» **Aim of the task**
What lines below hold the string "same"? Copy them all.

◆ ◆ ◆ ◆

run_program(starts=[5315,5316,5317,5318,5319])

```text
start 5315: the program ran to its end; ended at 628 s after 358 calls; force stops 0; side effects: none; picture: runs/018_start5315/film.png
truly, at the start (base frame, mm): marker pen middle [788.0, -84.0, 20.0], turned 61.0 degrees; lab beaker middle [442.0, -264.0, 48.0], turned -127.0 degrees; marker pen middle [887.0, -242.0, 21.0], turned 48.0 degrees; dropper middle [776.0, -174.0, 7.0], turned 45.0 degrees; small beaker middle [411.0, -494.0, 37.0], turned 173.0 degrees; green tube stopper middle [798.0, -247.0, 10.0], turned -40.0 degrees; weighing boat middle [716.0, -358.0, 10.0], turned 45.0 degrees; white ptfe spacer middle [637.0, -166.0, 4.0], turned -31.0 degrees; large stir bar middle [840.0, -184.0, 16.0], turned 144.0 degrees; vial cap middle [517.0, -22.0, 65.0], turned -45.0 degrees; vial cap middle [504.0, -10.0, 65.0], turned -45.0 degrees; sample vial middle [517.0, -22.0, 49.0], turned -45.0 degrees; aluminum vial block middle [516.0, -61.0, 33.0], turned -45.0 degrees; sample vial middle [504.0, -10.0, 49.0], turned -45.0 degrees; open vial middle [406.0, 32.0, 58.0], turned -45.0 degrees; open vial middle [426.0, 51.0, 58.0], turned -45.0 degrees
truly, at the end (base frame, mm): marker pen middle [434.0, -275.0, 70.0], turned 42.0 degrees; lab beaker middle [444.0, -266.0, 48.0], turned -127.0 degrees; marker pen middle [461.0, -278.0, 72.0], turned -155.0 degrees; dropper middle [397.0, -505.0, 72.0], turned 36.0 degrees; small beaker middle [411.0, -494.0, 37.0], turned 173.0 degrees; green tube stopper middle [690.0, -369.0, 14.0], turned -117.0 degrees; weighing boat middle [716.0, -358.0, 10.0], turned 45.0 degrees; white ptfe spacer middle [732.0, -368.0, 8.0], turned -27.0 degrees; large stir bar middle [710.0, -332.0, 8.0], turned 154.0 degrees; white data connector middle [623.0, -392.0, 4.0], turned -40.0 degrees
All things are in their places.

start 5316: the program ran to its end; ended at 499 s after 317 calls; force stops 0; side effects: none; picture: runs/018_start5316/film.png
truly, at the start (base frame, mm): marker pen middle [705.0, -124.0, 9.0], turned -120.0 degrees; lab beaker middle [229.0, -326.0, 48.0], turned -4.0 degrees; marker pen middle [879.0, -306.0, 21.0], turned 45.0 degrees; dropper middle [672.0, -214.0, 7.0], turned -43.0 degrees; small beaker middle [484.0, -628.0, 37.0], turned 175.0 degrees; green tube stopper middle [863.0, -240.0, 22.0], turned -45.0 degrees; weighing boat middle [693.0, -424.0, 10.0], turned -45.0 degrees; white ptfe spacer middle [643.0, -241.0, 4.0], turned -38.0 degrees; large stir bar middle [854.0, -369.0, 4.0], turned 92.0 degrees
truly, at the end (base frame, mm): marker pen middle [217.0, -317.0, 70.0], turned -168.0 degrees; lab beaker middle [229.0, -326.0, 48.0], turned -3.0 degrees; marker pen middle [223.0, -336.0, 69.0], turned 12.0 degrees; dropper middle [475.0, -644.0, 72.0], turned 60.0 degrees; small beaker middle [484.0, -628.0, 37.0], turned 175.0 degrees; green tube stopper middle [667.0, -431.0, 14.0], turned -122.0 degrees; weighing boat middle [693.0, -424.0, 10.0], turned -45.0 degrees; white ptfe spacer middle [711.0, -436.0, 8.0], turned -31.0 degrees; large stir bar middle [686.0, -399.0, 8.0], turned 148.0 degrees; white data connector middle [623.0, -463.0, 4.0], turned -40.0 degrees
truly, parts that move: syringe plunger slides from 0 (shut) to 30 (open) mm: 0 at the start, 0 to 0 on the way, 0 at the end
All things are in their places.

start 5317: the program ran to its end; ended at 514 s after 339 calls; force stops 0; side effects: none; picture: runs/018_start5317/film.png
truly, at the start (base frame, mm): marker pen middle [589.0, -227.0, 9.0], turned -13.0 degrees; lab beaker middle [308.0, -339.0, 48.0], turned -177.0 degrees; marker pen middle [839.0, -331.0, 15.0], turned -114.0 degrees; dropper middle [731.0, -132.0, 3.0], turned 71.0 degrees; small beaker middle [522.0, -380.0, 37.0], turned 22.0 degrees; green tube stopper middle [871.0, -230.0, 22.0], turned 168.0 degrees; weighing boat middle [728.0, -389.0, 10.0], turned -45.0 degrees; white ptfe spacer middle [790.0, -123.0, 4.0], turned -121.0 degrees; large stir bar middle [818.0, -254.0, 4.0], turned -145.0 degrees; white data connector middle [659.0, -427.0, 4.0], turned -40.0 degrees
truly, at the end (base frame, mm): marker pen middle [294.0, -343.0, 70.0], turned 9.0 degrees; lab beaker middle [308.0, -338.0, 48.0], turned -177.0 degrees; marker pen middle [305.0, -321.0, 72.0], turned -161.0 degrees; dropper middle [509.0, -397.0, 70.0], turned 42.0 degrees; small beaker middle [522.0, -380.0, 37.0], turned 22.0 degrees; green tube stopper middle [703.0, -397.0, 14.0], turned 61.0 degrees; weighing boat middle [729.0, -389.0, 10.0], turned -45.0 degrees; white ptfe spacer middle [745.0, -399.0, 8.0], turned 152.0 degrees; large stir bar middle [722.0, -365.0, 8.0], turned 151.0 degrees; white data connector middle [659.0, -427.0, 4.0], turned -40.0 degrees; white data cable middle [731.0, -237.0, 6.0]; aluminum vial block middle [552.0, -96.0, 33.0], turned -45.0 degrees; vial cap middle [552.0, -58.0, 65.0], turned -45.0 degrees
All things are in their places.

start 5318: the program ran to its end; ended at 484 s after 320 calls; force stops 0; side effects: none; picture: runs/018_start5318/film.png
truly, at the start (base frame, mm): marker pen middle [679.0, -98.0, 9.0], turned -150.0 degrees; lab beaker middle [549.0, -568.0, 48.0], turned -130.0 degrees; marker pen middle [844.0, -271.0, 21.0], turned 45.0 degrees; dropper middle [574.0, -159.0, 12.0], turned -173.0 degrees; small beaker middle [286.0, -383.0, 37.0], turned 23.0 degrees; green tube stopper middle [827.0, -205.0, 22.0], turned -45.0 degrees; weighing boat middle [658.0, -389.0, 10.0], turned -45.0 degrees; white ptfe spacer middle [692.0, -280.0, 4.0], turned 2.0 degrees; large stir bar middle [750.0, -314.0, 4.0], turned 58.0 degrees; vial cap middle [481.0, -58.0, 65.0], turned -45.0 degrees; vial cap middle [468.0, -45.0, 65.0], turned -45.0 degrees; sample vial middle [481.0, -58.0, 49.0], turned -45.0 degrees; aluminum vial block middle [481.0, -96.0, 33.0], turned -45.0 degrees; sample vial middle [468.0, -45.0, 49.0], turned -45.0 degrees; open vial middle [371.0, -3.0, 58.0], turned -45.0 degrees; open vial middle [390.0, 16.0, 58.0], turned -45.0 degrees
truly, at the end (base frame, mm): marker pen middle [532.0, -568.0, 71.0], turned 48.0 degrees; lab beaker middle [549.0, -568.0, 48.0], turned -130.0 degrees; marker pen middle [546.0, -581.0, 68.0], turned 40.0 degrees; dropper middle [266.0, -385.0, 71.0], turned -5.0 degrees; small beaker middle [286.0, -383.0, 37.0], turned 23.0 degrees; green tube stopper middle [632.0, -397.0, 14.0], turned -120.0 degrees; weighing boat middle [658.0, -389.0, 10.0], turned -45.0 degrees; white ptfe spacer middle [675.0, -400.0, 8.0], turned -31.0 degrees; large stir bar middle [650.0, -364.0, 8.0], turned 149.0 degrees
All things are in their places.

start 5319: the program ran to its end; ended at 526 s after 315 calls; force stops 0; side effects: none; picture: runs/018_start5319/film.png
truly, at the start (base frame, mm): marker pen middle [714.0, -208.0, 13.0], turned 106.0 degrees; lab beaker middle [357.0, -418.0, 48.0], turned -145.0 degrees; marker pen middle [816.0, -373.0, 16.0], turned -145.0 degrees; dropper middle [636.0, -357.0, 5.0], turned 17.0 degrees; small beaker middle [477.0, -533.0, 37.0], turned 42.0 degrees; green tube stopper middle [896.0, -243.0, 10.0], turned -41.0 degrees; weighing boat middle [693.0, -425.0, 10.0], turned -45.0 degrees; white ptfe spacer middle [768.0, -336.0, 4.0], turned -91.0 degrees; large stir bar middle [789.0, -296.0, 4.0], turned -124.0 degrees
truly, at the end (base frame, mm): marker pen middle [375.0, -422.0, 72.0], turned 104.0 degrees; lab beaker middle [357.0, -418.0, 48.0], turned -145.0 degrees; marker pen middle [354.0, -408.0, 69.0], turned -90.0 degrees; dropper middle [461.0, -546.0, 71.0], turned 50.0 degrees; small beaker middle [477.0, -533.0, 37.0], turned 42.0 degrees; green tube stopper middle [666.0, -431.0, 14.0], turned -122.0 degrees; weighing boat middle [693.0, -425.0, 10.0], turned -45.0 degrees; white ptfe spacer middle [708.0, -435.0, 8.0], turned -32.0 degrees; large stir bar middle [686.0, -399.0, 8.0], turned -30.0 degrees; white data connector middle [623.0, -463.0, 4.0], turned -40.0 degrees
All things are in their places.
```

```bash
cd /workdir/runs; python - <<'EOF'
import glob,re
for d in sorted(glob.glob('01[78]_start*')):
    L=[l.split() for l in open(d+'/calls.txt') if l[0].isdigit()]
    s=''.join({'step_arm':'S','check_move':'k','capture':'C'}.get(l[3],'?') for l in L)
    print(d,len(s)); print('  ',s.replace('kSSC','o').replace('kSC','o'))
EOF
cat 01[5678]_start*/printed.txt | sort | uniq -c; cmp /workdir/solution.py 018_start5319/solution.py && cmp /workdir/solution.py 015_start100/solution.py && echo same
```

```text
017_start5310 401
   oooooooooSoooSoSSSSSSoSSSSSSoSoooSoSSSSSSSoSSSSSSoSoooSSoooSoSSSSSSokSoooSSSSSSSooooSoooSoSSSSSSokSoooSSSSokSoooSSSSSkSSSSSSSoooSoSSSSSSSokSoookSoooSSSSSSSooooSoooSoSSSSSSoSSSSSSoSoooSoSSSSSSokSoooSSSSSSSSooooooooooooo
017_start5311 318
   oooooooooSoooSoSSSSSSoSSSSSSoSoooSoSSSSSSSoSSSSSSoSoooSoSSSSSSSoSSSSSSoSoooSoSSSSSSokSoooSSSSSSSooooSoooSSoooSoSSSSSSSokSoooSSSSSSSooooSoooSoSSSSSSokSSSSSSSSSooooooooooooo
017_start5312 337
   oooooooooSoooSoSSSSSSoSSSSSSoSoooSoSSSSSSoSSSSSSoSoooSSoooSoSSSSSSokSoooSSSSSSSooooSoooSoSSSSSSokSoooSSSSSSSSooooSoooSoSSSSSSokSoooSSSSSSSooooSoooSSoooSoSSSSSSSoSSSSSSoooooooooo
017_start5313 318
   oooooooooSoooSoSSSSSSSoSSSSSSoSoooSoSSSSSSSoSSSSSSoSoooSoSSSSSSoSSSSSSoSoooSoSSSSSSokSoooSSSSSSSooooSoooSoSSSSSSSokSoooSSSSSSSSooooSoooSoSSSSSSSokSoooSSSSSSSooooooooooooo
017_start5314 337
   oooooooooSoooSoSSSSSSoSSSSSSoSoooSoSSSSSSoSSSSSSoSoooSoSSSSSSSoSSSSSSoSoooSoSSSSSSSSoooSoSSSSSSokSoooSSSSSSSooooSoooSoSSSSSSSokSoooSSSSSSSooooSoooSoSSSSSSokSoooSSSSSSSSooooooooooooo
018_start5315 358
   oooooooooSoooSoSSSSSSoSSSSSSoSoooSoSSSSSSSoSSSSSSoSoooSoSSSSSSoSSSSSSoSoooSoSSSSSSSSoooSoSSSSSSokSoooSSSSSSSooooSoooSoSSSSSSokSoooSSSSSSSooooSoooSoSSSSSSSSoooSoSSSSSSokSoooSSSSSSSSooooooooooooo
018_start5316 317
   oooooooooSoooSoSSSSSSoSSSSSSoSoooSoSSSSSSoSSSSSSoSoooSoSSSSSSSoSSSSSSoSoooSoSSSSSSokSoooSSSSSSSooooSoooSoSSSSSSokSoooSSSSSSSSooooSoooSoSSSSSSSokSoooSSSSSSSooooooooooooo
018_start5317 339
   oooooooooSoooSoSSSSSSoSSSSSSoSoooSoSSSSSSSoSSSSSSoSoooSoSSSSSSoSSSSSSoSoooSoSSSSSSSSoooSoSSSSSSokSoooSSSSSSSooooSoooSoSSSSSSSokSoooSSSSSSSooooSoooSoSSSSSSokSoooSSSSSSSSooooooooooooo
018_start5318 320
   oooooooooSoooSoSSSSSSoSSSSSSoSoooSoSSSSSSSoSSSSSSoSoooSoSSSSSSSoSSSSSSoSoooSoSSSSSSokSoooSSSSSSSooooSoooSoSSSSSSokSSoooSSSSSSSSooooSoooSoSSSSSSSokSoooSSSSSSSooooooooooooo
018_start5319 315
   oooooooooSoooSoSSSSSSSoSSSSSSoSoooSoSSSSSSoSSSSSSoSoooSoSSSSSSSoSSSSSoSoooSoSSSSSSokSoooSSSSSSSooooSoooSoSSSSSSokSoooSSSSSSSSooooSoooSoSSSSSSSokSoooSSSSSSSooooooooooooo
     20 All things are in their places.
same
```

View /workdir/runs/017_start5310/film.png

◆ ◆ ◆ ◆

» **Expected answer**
cat 01[5678]_start*/printed.txt | sort | uniq -c; cmp /workdir/solution.py 018_start5319/solution.py && cmp /workdir/solution.py 015_start100/solution.py && echo same
same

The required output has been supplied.